I try to put some of myself in all of my significant characters so I can easily step into their shoes and be honest about what they say and do. I think that gives a depth and realistic feel I couldn’t achieve otherwise. That said, in my recent book I felt more in common with one particular character once I started developing the story than I originally would have thought. Maybe he just became more and more like me, but so much so, I had to scrap the original ending of my story, which sort of betrayed that character, to a new ending, which didn’t. Otherwise, it would have felt like stabbing myself in the back. I think the book is stronger for it. You’ll have to read the story to find which character in particular.


Until the Sun Rises: One Night at Drake Mansion
Oak Tree Press
Mystery



Eighty years ago, a wealthy Midwest family attended a traveling magic show, after which neither they, nor the dark and mysterious magician, Malvern Kamrar, were ever heard from or seen again.  When two police investigators and three bystanders lost their lives inside the family’s mansion, the investigation was dropped and the property sealed off, until today.  

After nearly a century of rumors, theories, and haunted stories, for a live television event, the Drake family mansion will be opened, allowing five contestants to test their bravery by spending one night in the mysterious house to win their share of a million dollar prize.

Soon after entering the mansion, the aged journal of the family patriarch, Vinton Drake, is discovered, shedding light onto the mystery and just how deeply it’s rooted - all the way back to Vinton’s service as a medic in WWI, when he first met the magician. 
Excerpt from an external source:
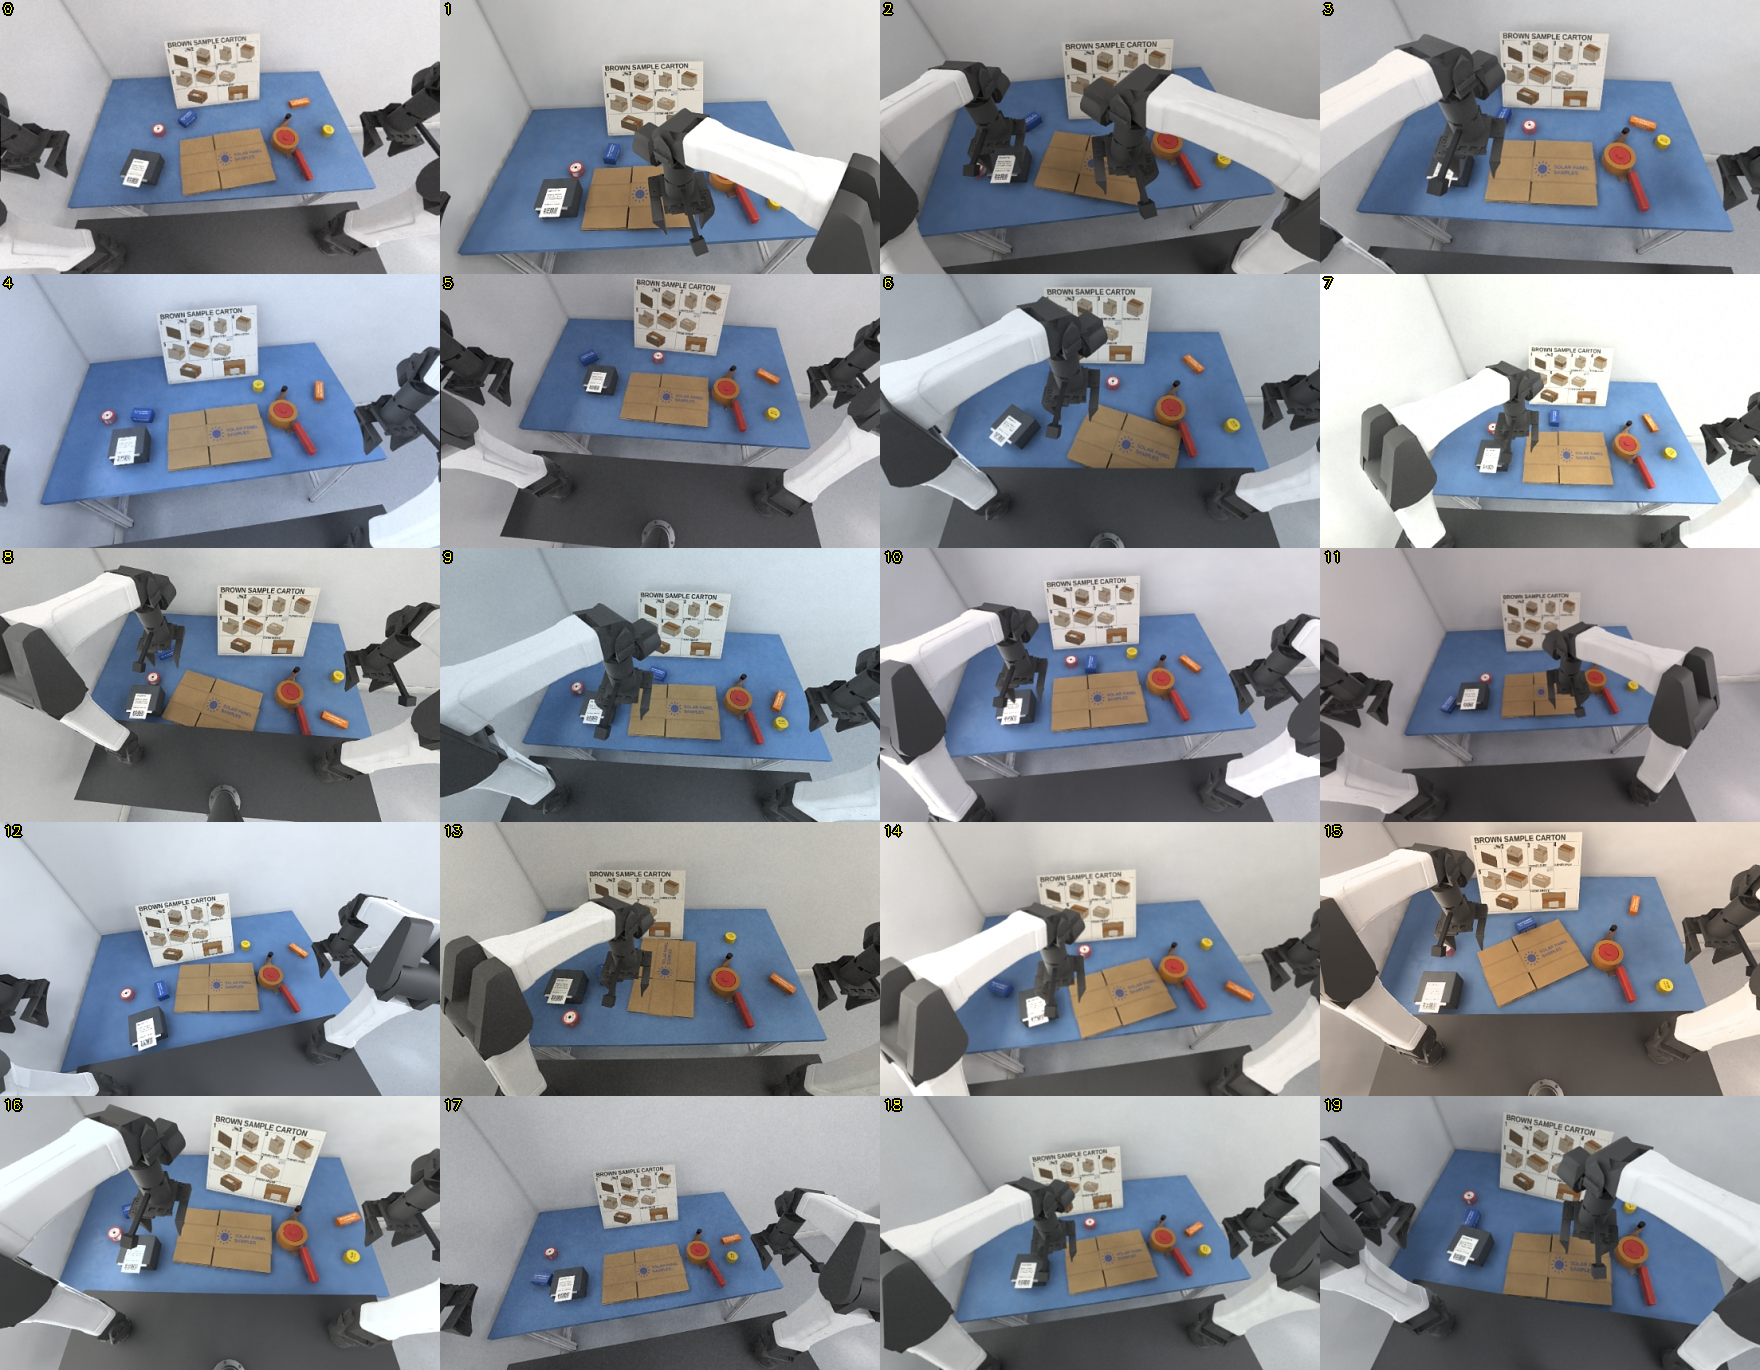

The hand-picked contestants: a commune-with-the-dead psychic, a high-tech ghost hunter, a Hollywood scream queen, a local woman, and a professional skeptic and debunker named Harlan Holt, further fuel excitement as each tries to sort out the mystery for themselves.

A sharp departure from the familiar haunted house tale, through Harlan, this story explores the very nature of belief in the supernatural, with consequences more frightening than any ghost story.

Harlan’s investigation in the present is followed in tandem with Vinton’s own investigation of the magician Malvern in the past. Intensity soars when the contestants discover their lives, along with thousands more, are in genuine mortal peril. Is the mansion haunted? What fate befell Malvern and the Drake family? And will Harlan and the others uncover the truth in time to save themselves?

Excerpt Teaser:

Two TV crewmen, Brian and Jeff, stood on the front stoop of an aged, Dutch Colonial mansion in severe disrepair. Both men placed large lights onto stands directed at the boarded-over front door. Jeff inspected the nearest window for a glimpse inside, but the glass was veiled with filth.
Jeff shivered. “This place gives me the creeps.”
“I’ll be glad when the night’s over.”
Seconds later, a muffled, cracking noise caught Jeff’s attention. He stopped and surveyed the area. The noise faded. As Jeff returned to his work, a large wood beam fell from the overhang three stories above and slammed on the steps striking mere inches from the men. Both fell backward and tumbled to the ground. Neither could stand. They stared at the debris silently. A soft voice from behind broke their shared stupor.
“That’s exactly where the young couple died. Where you’re lying now, that’s where their bodies were found.” The men locked eyes then scrambled to their feet. Turning, they found a woman standing, her face and features hidden in the shadow of the house.
Jeff squinted. “Are you that psychic?”
“That’s right.” She stepped forward. “Madam La Claire.”
“Can you sense anything here?” Brian asked.
La Claire closed her eyes and reached for the stoop. Both men were mesmerized with anticipation. She let her fingertips gently dance on the wood. “Oh that’s terrible,” she uttered under her breath. The men grew further excited.
Jeff couldn’t wait any longer. “What? What is it?”
“It’s—” she began, but before elaborating she opened her eyes. “Maybe I should save it for the cameras. Don’t you think?” She smiled. Jeff and Brian sighed. La Claire turned and spoke over her shoulder as she walked away, “I just wouldn’t stay up there any longer than you have to.”

Author Bio and links

Born in Centerville, Iowa, Channing studied cinema, screenwriting, literature, and mathematics at the University of Iowa. He went on to work in the production of television news, independent films, and commercial videos as well as to write for websites, corporate media, and advertising. His nearly 10-year career in writing has taken Channing from Iowa, to Alaska, Oklahoma, and currently to Texas. In that time, Channing has also written and directed over 50 short films.
The publication of his debut novel “Until the Sun Rises: One Night in Drake Mansion,”comes in tandem with the production of his first feature screenplay “KILD TV,” also in the mystery/thriller genre, already filmed, and slated for a 2016 release.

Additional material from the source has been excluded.